Minister: ‘IRP Proceeding Is Formally Suspended’

July 17, 2026 | 0 Comments

“I rise today to report to Honourable Members and the public on the temporary suspension of the Integrated Resource Plan, the IRP, proceeding, and on the grounds on which that suspension now has legal effect,” Minister of Home Affairs Alexa Lightbourne said.

Speaking in the House of Assembly today [July 17] the Minister said, “The current IRP proceeding is now formally suspended for a period of up to eighteen months.

“The Order is made under sections 13A and 45B of the Electricity Act 2016, powers created by the Electricity Amendment Act 2026 passed by this Honourable House. The Act sets conditions before any suspension can be made. The Minister must first consult the Regulatory Authority and the TD&R Licensee, and that consultation took place. The Minister must be satisfied that suspension is necessary to secure consistency between Government policy and the proposed plan, and that continuing the process would be contrary to the public interest.

“The Order states its grounds on its face: to finalise the reform of Government policy for the electricity sector and secure an Integrated Resource Plan aligned with it, to embed consumer affordability protections expressly within the IRP, and to ensure that electricity planning reflects the economic reality Bermudians live with and the Government’s policy to reduce energy costs. The suspension is bounded. The Regulatory Authority must publish a notice before it expires setting out when and how the process resumes.”

The Minister’s full statement follows below:

Mr.
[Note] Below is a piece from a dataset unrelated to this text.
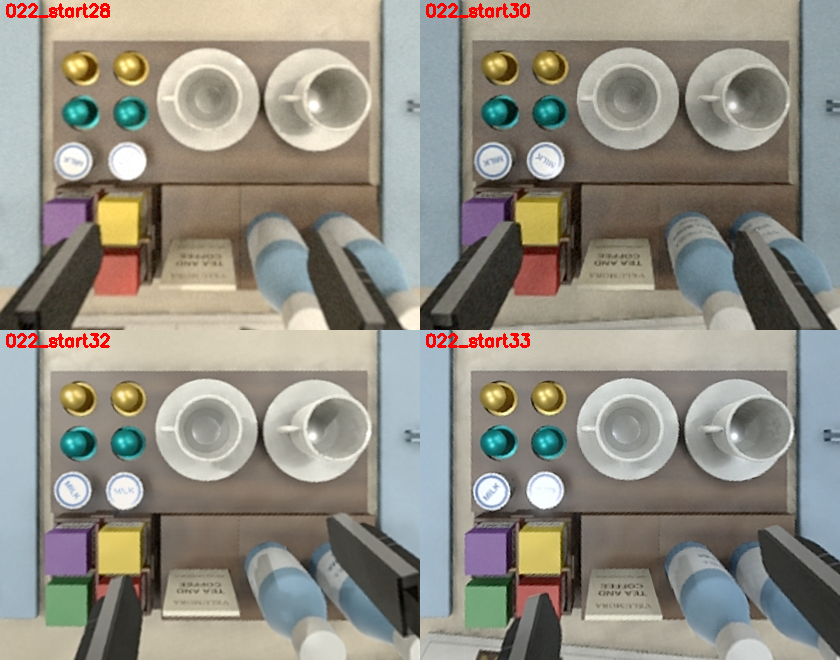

Speaker,

I rise today to report to Honourable Members and the public on the temporary suspension of the Integrated Resource Plan, the IRP, proceeding, and on the grounds on which that suspension now has legal effect.

As Honourable Members will be aware, the Electricity [Integrated Resource Planning Process Suspension and Reconstitution] Order 2026 was tabled in this Honourable House on 12 June 2026 and in the Senate on 17 June 2026. Following the completion of the required parliamentary process, the Order was signed and published in the Official Gazette on 6 July 2026. The current IRP proceeding is now formally suspended for a period of up to eighteen months.

The Order is made under sections 13A and 45B of the Electricity Act 2016, powers created by the Electricity Amendment Act 2026 passed by this Honourable House. The Act sets conditions before any suspension can be made. The Minister must first consult the Regulatory Authority and the TD&R Licensee, and that consultation took place. The Minister must be satisfied that suspension is necessary to secure consistency between Government policy and the proposed plan, and that continuing the process would be contrary to the public interest. The Order states its grounds on its face: to finalise the reform of Government policy for the electricity sector and secure an Integrated Resource Plan aligned with it, to embed consumer affordability protections expressly within the IRP, and to ensure that electricity planning reflects the economic reality Bermudians live with and the Government’s policy to reduce energy costs. The suspension is bounded. The Regulatory Authority must publish a notice before it expires setting out when and how the process resumes.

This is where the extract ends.